I have traced a memory leak in my program to a Python module I wrote in C to efficiently parse an array expressed in ASCII-hex. (e.g. "FF 39 00 FC ...")
char* buf;
unsigned short bytesPerTable;
if (!PyArg_ParseTuple(args, "sH", &buf, &bytesPerTable))
{
return NULL;
}
unsigned short rowSize = bytesPerTable;
char* CArray = malloc(rowSize * sizeof(char));
// Populate CArray with data parsed from buf
ascii_buf_to_table(buf, bytesPerTable, rowSize, CArray);
int dims[1] = {rowSize};
PyObject* pythonArray = PyArray_SimpleNewFromData(1, (npy_intp*)dims, NPY_INT8, (void*)CArray);
return Py_BuildValue("(O)", pythonArray);
I realized that numpy does not know to free the memory allocated for CArray, thus causing a memory leak. After some research into this issue, at the suggestion of comments in this article I added the following line which is supposed to tell the array that it "owns" its data, and to free it when it is deleted.
PyArray_ENABLEFLAGS((PyArrayObject*)pythonArray, NPY_ARRAY_OWNDATA);
But I am still getting the memory leak. What am I doing wrong? How do I get the NPY_ARRAY_OWNDATA flag to work properly?
For reference, the documentation in ndarraytypes.h makes it seem like this should work:
/*
* If set, the array owns the data: it will be free'd when the array
* is deleted.
*
* This flag may be tested for in PyArray_FLAGS(arr).
*/
#define NPY_ARRAY_OWNDATA 0x0004
Also for reference, the following code (calling the Python function defined in C) demonstrates the memory leak.
tableData = "FF 39 00 FC FD 37 FF FF F9 38 FE FF F1 39 FE FC \n" \
"EF 38 FF FE 47 40 00 FB 3D 3B 00 FE 41 3D 00 FE \n" \
"43 3E 00 FF 42 3C FE 02 3C 40 FD 02 31 40 FE FF \n" \
"2E 3E FF FE 24 3D FF FE 15 3E 00 FC 0D 3C 01 FA \n" \
"02 3E 01 FE 01 3E 00 FF F7 3F FF FB F4 3F FF FB \n" \
"F1 3D FE 00 F4 3D FE 00 F9 3E FE FC FE 3E FD FE \n" \
"F6 3E FE 02 03 3E 00 FE 04 3E 00 FC 0B 3D 00 FD \n" \
"09 3A 00 01 03 3D 00 FD FB 3B FE FB FD 3E FD FF \n"
for i in xrange(1000000):
PES = ParseTable(tableData, 128, 4) //Causes memory usage to skyrocket
NumPy uses much less memory to store data and it provides a mechanism of specifying the data types. This allows the code to be optimized even further.
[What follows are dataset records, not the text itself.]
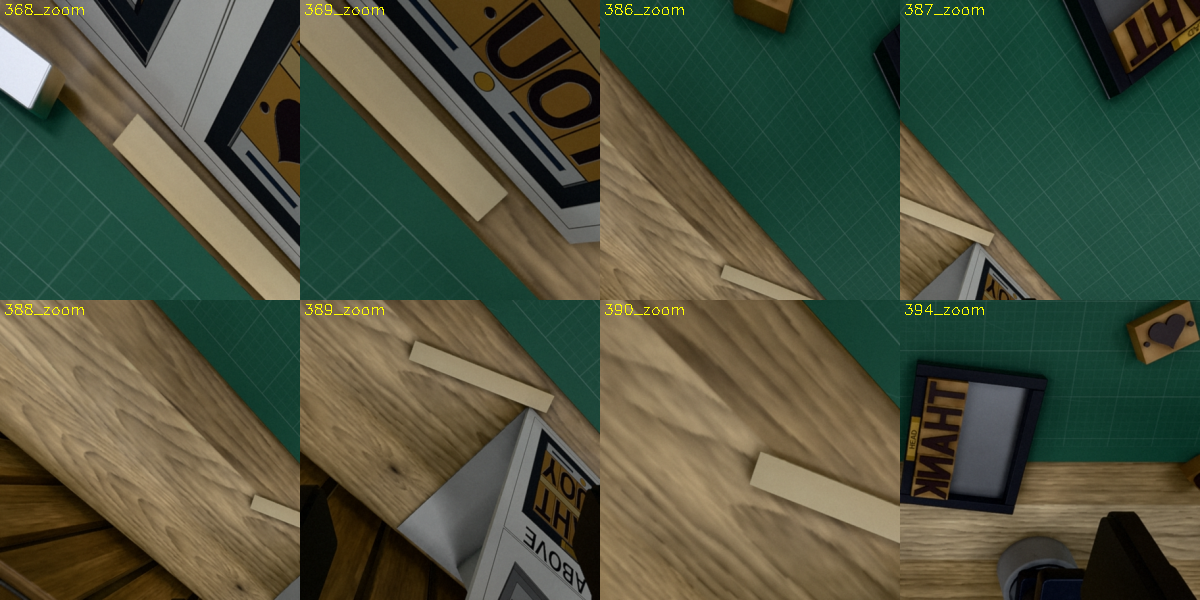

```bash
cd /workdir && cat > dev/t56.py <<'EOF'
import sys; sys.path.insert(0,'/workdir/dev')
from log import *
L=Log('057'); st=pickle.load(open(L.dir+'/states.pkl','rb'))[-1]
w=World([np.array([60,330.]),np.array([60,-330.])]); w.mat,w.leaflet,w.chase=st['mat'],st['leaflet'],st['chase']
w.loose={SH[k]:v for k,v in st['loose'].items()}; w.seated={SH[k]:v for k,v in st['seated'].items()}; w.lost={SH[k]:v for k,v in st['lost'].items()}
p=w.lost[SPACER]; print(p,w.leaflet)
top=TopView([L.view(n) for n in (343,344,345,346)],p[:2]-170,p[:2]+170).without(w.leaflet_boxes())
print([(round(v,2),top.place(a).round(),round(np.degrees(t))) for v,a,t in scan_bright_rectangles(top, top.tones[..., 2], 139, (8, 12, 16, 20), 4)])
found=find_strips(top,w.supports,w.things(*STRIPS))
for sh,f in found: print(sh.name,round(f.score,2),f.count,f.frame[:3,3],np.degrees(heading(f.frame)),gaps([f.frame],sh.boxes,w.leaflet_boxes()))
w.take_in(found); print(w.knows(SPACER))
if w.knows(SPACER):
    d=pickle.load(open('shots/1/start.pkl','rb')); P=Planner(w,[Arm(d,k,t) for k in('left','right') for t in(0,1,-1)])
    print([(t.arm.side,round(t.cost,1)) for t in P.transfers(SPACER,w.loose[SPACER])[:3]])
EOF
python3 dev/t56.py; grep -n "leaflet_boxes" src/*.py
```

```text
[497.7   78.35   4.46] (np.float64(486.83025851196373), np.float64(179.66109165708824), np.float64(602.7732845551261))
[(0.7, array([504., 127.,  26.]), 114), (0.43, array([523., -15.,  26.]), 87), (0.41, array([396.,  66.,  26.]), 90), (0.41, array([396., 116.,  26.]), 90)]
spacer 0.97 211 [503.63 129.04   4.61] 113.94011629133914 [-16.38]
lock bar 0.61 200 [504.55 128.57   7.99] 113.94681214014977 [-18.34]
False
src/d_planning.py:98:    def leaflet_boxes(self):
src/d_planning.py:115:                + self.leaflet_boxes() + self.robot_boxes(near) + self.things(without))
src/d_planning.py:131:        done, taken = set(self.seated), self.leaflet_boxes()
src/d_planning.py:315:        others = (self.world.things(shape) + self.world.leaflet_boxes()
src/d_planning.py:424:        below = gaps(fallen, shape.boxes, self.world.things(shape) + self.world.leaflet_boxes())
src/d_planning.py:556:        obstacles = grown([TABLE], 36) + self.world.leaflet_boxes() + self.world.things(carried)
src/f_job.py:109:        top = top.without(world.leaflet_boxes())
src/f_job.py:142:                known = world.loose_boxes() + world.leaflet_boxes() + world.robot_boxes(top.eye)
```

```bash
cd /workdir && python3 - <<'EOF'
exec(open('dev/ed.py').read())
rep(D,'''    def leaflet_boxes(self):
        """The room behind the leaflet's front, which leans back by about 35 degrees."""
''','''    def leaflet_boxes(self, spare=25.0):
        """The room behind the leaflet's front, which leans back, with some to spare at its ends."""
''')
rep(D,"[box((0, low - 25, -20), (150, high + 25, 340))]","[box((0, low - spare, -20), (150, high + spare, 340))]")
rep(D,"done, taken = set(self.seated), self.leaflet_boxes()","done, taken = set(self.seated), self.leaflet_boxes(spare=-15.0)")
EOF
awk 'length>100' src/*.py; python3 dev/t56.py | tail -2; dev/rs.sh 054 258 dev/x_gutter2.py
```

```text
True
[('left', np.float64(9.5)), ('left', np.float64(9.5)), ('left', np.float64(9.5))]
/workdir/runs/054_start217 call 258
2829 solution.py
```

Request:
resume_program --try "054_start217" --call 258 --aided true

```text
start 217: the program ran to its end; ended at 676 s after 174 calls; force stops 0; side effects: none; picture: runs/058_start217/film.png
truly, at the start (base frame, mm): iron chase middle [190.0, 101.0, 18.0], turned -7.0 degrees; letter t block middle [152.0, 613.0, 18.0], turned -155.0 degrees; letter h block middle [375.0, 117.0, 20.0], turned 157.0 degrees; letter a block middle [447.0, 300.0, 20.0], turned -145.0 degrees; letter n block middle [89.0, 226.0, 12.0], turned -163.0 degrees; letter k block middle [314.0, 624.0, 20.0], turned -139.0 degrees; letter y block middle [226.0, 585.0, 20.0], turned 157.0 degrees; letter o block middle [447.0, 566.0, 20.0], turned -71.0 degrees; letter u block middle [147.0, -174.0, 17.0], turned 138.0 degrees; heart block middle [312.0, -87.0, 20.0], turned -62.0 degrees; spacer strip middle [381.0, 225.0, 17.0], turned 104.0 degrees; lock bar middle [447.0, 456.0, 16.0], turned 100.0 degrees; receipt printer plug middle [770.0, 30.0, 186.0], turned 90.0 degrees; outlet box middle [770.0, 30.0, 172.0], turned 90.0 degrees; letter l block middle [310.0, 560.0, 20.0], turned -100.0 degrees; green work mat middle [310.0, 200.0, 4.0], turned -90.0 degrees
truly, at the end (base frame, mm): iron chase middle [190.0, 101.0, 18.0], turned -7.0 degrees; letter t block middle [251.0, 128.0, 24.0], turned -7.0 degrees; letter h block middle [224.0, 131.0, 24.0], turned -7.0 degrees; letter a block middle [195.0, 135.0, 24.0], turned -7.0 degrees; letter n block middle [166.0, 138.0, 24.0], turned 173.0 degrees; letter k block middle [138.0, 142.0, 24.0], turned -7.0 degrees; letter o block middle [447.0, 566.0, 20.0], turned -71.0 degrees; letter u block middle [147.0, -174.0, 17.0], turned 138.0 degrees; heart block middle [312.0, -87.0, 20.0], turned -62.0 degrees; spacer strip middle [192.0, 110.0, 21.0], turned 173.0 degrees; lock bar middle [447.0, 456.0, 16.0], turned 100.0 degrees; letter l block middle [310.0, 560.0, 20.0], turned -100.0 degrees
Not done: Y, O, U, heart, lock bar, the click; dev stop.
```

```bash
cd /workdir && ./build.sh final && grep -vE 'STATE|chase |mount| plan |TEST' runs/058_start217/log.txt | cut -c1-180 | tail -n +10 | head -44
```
At the malloc() , new memory is allocated, but it is never assigned to a pointer. There is no way to keep track of the memory and no way to deallocate it; thus, we have a memory leak.
The Python program, just like other programming languages, experiences memory leaks. Memory leaks in Python happen if the garbage collector doesn't clean and eliminate the unreferenced or unused data from Python.
It's probably a reference-count issue (from How to extend NumPy):
One common source of reference-count errors is the Py_BuildValue function. Pay careful attention to the difference between the ‘N’ format character and the ‘O’ format character. If you create a new object in your subroutine (such as an output array), and you are passing it back in a tuple of return values, then you should most- likely use the ‘N’ format character in Py_BuildValue. The ‘O’ character will increase the reference count by one. This will leave the caller with two reference counts for a brand-new array. When the variable is deleted and the reference count decremented by one, there will still be that extra reference count, and the array will never be deallocated. You will have a reference-counting induced memory leak. Using the ‘N’ character will avoid this situation as it will return to the caller an object (inside the tuple) with a single reference count.